Penetrating fifty million dollars of US Defense Department software took Mimi six and a half minutes. The United States Naval Station at Rota, Spain, she discovered, had recently finished its part of an annual weapon and ammunition moving and tracking exercise called CAWDS.
Under the CAWDS, or Containerized Ammunition Weapons & Distribution System, several boatloads of small arms and ammunition had been moved in standard shipping containers by air and sea.
The exercise had started in September 2007 and had run through June 2008. Under the system, computerized, numerical micro-imprints had been placed on all equipment to further facilitate their tracking.
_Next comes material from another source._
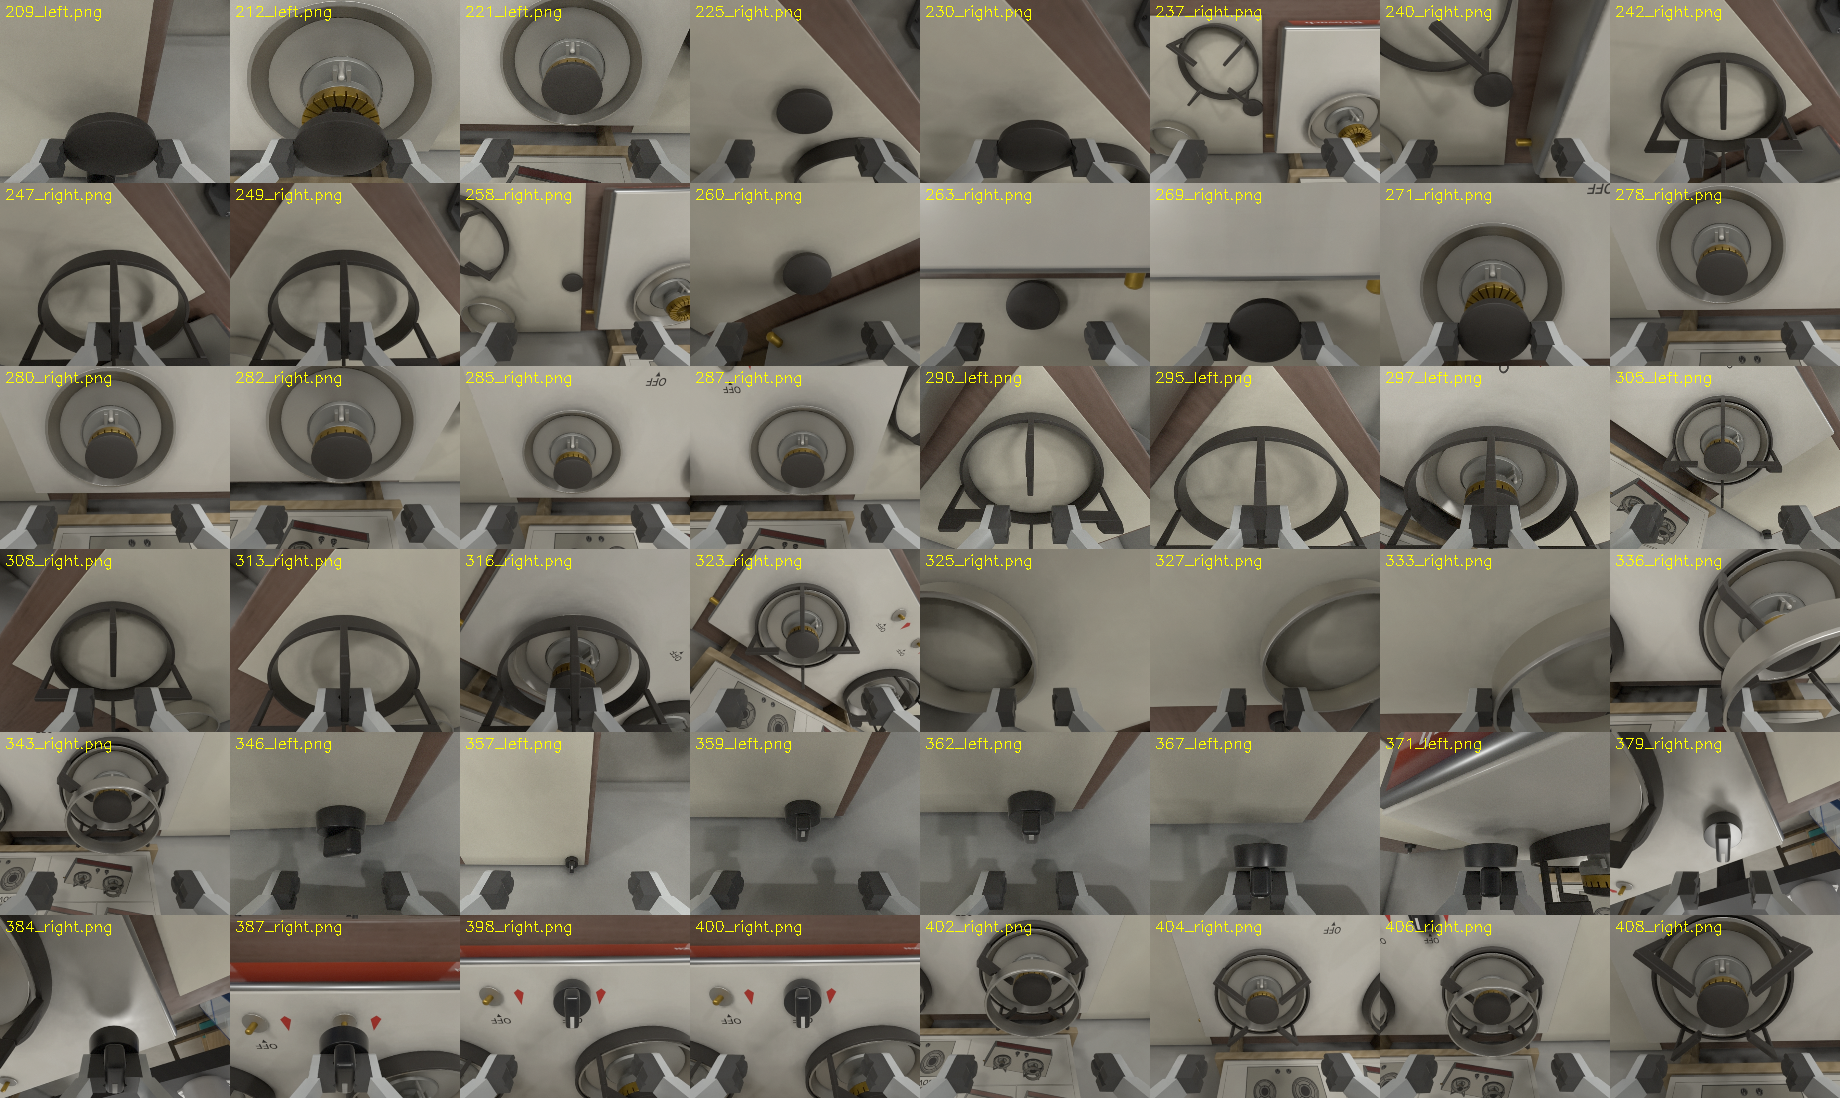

“It’s a very complex process,” Mimi said. “But as we all know,” she said, “firearms examiners use a comparison microscope to determine whether or not a bullet was fired from a particular firearm. The comparison is based on the individual marking left on fired ammunition components that are unique to a particular firearm. That’s how we have the linkage of the weapons used in these two cases that Lieutenant Rizzo is discussing.”
“Good so far,” Rizzo said. His instincts told him to trust her.
“But the CAWDS system suggests something further,” she said. “Apparently one of the boxes of containerized ammunition disappeared from a United States Navy warehouse in Sardinia. Stolen, in other words. It was, or so it was believed, hijacked by members of the Sicilian Mafia who sold the contents on the black market.”
Rizzo blinked rapidly several times. This was all taking on a bizarre geometry.
“The pistols involved had been inventoried at Rota, Spain,” she said. “The guns were unique among their manufacture because the others of the same series have never been removed from their shipping containers. I ran an Internet check. They are all in the hands of the US Navy except this one crate that was stolen. One of these pistols was used in these two crimes.”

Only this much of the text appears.